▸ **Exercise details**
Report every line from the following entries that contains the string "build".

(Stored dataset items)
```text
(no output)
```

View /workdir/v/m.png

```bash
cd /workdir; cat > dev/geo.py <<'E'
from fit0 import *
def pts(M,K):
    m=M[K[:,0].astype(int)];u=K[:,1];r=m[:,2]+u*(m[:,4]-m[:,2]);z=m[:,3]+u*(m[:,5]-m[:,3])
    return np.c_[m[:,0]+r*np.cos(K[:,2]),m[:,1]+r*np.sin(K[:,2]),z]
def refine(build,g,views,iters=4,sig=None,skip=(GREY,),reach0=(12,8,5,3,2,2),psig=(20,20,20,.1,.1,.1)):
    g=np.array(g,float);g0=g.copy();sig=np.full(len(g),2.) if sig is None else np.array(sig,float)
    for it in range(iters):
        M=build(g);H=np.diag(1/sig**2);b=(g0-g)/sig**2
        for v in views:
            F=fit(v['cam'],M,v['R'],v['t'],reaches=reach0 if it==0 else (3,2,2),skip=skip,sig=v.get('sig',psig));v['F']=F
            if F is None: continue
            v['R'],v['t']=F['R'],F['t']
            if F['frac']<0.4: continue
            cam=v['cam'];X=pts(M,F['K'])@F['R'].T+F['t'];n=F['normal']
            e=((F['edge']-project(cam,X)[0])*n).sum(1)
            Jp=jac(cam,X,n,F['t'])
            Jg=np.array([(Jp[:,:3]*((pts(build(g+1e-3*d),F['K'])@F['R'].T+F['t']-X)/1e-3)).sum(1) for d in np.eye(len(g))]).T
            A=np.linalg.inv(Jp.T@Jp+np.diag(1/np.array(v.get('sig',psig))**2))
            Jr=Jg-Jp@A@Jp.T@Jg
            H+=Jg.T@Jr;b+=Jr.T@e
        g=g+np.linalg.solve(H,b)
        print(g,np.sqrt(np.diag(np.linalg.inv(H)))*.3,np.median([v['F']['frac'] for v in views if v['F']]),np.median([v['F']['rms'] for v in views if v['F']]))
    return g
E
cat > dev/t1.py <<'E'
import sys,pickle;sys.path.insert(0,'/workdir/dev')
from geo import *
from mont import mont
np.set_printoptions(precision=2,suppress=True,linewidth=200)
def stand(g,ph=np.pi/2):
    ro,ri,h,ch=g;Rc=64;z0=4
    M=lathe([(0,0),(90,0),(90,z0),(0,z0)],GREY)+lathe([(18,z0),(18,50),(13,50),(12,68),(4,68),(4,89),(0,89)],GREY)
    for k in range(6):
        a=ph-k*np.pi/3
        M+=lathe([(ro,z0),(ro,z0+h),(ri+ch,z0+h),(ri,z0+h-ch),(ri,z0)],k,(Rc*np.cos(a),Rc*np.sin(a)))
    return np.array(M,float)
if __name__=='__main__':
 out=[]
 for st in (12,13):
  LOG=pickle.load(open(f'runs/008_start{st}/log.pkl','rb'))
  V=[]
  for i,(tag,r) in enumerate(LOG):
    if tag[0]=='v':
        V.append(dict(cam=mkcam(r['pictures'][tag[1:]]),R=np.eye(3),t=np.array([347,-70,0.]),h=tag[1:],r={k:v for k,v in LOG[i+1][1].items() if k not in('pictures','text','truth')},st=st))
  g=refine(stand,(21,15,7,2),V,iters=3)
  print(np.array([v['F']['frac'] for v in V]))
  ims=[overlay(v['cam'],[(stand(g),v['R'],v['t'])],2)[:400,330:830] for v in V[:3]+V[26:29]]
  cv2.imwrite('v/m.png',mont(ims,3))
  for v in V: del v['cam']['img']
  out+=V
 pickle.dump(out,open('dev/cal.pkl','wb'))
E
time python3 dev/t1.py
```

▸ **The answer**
def refine(build,g,views,iters=4,sig=None,skip=(GREY,),reach0=(12,8,5,3,2,2),psig=(20,20,20,.1,.1,.1)):
        M=build(g);H=np.diag(1/sig**2);b=(g0-g)/sig**2
            Jg=np.array([(Jp[:,:3]*((pts(build(g+1e-3*d),F['K'])@F['R'].T+F['t']-X)/1e-3)).sum(1) for d in np.eye(len(g))]).T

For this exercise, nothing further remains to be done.